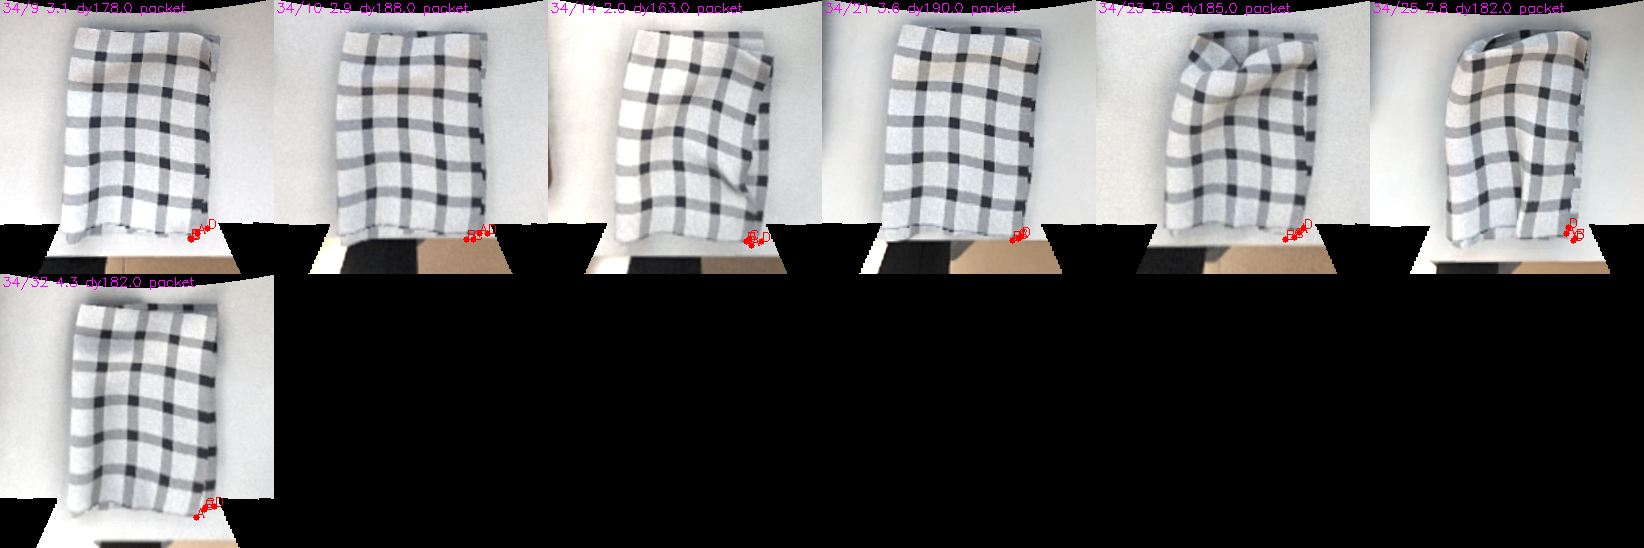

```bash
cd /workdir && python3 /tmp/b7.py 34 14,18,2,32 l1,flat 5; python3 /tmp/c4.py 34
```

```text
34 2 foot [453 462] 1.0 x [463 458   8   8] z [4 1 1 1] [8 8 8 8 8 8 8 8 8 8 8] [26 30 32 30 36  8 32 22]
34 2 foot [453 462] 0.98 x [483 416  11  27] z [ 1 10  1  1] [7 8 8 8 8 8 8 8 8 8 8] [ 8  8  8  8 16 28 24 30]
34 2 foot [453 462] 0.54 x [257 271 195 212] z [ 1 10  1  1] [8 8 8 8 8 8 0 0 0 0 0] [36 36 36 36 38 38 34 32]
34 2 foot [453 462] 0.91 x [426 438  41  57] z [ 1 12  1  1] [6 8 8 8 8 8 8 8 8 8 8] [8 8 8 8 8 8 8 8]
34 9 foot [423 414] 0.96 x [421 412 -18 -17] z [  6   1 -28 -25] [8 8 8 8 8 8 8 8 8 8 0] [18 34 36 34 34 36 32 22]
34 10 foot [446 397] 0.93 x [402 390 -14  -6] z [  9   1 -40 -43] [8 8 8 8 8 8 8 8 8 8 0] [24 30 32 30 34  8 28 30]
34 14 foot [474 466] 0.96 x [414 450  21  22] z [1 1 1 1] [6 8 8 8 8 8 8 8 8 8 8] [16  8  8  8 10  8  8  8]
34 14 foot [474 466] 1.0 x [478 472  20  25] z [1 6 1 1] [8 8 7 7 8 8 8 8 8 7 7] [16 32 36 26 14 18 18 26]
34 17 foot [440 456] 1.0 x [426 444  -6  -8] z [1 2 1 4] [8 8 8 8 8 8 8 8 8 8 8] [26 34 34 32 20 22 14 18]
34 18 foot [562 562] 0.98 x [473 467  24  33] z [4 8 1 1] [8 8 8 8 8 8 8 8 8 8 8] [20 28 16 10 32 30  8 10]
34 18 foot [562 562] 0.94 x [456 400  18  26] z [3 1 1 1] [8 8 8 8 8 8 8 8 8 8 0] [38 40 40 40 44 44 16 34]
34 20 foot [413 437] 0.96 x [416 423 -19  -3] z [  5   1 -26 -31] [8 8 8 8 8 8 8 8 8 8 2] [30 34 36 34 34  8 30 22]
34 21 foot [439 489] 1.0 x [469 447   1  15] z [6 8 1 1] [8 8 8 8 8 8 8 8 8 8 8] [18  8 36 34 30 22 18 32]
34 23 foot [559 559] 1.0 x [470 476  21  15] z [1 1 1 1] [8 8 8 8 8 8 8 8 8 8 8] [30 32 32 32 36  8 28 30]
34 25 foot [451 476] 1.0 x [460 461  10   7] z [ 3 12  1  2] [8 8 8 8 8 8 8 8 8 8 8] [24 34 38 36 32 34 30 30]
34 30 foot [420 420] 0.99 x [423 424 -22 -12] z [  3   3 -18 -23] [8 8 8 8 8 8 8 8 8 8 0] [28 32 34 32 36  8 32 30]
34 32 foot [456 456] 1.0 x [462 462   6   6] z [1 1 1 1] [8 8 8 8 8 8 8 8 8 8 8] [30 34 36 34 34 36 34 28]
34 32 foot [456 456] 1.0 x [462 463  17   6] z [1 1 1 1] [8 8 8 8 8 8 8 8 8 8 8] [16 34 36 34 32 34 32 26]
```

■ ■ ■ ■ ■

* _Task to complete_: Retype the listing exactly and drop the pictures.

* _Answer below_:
```bash
cd /workdir && python3 /tmp/b7.py 34 14,18,2,32 l1,flat 5; python3 /tmp/c4.py 34
```

```text
34 2 foot [453 462] 1.0 x [463 458   8   8] z [4 1 1 1] [8 8 8 8 8 8 8 8 8 8 8] [26 30 32 30 36  8 32 22]
34 2 foot [453 462] 0.98 x [483 416  11  27] z [ 1 10  1  1] [7 8 8 8 8 8 8 8 8 8 8] [ 8  8  8  8 16 28 24 30]
34 2 foot [453 462] 0.54 x [257 271 195 212] z [ 1 10  1  1] [8 8 8 8 8 8 0 0 0 0 0] [36 36 36 36 38 38 34 32]
34 2 foot [453 462] 0.91 x [426 438  41  57] z [ 1 12  1  1] [6 8 8 8 8 8 8 8 8 8 8] [8 8 8 8 8 8 8 8]
34 9 foot [423 414] 0.96 x [421 412 -18 -17] z [  6   1 -28 -25] [8 8 8 8 8 8 8 8 8 8 0] [18 34 36 34 34 36 32 22]
34 10 foot [446 397] 0.93 x [402 390 -14  -6] z [  9   1 -40 -43] [8 8 8 8 8 8 8 8 8 8 0] [24 30 32 30 34  8 28 30]
34 14 foot [474 466] 0.96 x [414 450  21  22] z [1 1 1 1] [6 8 8 8 8 8 8 8 8 8 8] [16  8  8  8 10  8  8  8]
34 14 foot [474 466] 1.0 x [478 472  20  25] z [1 6 1 1] [8 8 7 7 8 8 8 8 8 7 7] [16 32 36 26 14 18 18 26]
34 17 foot [440 456] 1.0 x [426 444  -6  -8] z [1 2 1 4] [8 8 8 8 8 8 8 8 8 8 8] [26 34 34 32 20 22 14 18]
34 18 foot [562 562] 0.98 x [473 467  24  33] z [4 8 1 1] [8 8 8 8 8 8 8 8 8 8 8] [20 28 16 10 32 30  8 10]
34 18 foot [562 562] 0.94 x [456 400  18  26] z [3 1 1 1] [8 8 8 8 8 8 8 8 8 8 0] [38 40 40 40 44 44 16 34]
34 20 foot [413 437] 0.96 x [416 423 -19  -3] z [  5   1 -26 -31] [8 8 8 8 8 8 8 8 8 8 2] [30 34 36 34 34  8 30 22]
34 21 foot [439 489] 1.0 x [469 447   1  15] z [6 8 1 1] [8 8 8 8 8 8 8 8 8 8 8] [18  8 36 34 30 22 18 32]
34 23 foot [559 559] 1.0 x [470 476  21  15] z [1 1 1 1] [8 8 8 8 8 8 8 8 8 8 8] [30 32 32 32 36  8 28 30]
34 25 foot [451 476] 1.0 x [460 461  10   7] z [ 3 12  1  2] [8 8 8 8 8 8 8 8 8 8 8] [24 34 38 36 32 34 30 30]
34 30 foot [420 420] 0.99 x [423 424 -22 -12] z [  3   3 -18 -23] [8 8 8 8 8 8 8 8 8 8 0] [28 32 34 32 36  8 32 30]
34 32 foot [456 456] 1.0 x [462 462   6   6] z [1 1 1 1] [8 8 8 8 8 8 8 8 8 8 8] [30 34 36 34 34 36 34 28]
34 32 foot [456 456] 1.0 x [462 463  17   6] z [1 1 1 1] [8 8 8 8 8 8 8 8 8 8 8] [16 34 36 34 32 34 32 26]
```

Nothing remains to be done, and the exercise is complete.